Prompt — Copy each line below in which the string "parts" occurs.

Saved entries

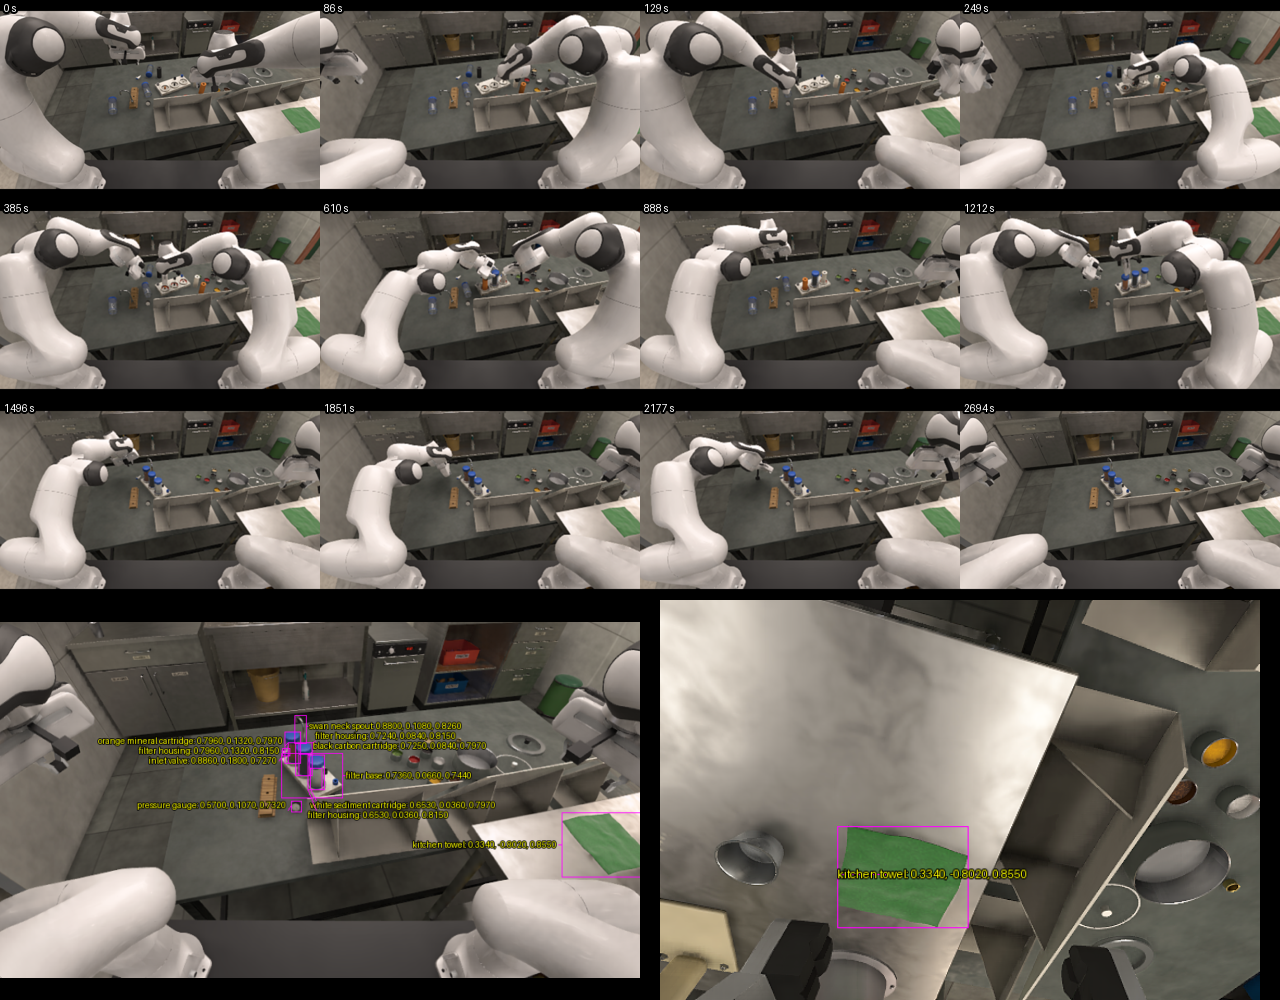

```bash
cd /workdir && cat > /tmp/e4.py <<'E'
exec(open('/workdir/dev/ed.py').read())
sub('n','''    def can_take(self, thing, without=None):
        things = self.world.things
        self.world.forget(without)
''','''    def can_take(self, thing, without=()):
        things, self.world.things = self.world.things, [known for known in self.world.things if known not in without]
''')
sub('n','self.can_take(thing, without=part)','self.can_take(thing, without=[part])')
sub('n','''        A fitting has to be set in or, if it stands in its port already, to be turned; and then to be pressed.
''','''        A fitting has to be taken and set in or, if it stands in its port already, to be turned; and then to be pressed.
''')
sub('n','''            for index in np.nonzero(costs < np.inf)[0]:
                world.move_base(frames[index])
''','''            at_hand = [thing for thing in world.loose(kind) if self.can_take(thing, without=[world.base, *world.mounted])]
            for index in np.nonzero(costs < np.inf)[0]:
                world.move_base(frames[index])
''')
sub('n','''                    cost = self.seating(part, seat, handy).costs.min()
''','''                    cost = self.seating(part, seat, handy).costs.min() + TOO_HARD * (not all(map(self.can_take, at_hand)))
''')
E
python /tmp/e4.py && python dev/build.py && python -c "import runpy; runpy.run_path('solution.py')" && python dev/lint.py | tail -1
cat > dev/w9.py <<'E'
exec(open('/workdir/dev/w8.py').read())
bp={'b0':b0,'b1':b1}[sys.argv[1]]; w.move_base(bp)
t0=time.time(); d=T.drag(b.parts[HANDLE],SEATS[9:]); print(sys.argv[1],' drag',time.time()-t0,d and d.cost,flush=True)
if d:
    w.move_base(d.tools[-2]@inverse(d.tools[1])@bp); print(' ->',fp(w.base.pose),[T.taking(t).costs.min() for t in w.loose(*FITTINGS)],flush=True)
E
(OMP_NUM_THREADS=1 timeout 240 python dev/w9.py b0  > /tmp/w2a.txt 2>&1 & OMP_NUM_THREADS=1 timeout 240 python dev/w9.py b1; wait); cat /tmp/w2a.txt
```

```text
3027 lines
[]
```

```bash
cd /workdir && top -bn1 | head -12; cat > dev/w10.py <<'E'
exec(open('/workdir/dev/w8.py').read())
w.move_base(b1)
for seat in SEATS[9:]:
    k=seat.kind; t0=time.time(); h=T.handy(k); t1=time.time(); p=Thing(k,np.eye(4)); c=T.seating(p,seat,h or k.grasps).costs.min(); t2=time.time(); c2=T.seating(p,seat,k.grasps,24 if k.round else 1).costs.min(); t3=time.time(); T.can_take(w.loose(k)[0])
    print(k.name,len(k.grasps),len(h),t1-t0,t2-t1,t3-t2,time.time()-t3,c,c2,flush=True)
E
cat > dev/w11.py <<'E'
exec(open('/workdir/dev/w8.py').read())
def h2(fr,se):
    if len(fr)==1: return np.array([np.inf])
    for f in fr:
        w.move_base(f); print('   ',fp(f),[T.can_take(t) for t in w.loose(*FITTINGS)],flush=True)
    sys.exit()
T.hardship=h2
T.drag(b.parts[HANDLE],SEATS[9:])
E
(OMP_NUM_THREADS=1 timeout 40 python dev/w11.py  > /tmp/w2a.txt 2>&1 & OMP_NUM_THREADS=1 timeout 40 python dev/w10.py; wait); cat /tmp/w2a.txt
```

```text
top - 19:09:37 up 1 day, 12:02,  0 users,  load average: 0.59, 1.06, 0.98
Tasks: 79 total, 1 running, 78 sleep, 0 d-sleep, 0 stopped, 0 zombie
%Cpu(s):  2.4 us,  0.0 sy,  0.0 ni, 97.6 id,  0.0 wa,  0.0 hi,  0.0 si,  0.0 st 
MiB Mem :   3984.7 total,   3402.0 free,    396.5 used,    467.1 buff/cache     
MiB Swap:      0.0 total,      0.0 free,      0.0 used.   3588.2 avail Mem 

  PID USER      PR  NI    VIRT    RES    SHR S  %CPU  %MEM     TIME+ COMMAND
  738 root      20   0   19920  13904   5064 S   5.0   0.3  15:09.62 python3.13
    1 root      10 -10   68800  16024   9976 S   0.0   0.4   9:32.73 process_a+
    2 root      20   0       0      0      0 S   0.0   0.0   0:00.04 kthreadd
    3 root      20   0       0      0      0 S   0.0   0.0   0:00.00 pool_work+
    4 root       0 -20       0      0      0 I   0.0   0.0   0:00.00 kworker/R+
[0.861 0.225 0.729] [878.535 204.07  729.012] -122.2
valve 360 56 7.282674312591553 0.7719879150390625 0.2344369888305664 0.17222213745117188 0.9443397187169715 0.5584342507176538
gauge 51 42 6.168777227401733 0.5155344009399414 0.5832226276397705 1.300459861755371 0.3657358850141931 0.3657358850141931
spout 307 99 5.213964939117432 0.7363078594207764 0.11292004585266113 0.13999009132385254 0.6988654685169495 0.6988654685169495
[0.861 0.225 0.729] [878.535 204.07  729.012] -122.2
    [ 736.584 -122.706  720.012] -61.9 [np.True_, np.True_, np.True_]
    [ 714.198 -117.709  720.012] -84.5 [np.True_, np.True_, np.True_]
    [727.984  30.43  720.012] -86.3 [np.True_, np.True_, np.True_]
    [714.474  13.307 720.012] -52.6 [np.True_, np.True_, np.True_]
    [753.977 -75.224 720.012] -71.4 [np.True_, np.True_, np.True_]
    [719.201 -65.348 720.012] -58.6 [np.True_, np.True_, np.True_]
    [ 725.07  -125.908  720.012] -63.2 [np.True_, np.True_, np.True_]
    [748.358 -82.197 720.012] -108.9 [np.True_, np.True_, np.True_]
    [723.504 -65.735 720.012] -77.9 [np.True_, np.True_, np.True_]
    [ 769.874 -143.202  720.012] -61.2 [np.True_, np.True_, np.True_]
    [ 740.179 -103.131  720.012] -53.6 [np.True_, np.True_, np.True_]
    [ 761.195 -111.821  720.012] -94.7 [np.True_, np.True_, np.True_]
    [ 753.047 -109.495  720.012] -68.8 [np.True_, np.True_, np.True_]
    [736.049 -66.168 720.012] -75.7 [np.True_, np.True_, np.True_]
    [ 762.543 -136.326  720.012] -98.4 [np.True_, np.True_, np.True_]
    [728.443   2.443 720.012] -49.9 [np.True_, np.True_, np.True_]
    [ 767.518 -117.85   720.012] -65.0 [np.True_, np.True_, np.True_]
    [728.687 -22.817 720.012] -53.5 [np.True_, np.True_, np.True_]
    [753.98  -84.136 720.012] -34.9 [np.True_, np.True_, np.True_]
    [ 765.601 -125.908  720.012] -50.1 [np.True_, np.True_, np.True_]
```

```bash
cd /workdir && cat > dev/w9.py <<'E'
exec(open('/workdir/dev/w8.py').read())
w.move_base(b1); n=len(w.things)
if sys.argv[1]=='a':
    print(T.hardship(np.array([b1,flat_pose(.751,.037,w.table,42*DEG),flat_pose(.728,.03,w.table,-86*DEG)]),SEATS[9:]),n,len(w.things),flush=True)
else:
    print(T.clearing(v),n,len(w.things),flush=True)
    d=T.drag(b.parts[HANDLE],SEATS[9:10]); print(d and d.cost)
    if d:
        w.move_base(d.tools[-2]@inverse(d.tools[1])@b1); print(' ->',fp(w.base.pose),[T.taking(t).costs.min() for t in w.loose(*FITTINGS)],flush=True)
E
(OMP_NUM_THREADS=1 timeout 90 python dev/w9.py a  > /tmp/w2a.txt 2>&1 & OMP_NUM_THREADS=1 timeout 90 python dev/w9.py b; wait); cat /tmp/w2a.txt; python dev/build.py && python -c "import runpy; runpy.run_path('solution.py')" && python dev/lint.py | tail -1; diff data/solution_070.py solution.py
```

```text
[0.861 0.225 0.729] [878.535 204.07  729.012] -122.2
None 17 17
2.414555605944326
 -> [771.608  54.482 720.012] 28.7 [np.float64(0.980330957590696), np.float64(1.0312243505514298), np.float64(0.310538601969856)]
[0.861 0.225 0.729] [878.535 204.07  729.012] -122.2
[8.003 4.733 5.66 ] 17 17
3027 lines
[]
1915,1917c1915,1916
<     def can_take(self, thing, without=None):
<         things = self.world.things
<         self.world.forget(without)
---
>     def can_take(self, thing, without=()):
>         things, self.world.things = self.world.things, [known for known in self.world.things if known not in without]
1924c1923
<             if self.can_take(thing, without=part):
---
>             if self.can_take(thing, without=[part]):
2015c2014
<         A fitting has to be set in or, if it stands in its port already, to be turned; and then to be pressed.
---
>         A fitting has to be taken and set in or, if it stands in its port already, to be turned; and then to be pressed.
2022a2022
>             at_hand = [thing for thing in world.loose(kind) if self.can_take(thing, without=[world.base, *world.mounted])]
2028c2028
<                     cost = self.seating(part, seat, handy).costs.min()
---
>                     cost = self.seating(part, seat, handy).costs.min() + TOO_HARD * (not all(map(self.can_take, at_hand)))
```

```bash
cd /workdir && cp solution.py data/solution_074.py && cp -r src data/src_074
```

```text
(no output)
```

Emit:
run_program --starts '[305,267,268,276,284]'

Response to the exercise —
t0=time.time(); d=T.drag(b.parts[HANDLE],SEATS[9:]); print(sys.argv[1],' drag',time.time()-t0,d and d.cost,flush=True)
T.drag(b.parts[HANDLE],SEATS[9:])
    d=T.drag(b.parts[HANDLE],SEATS[9:10]); print(d and d.cost)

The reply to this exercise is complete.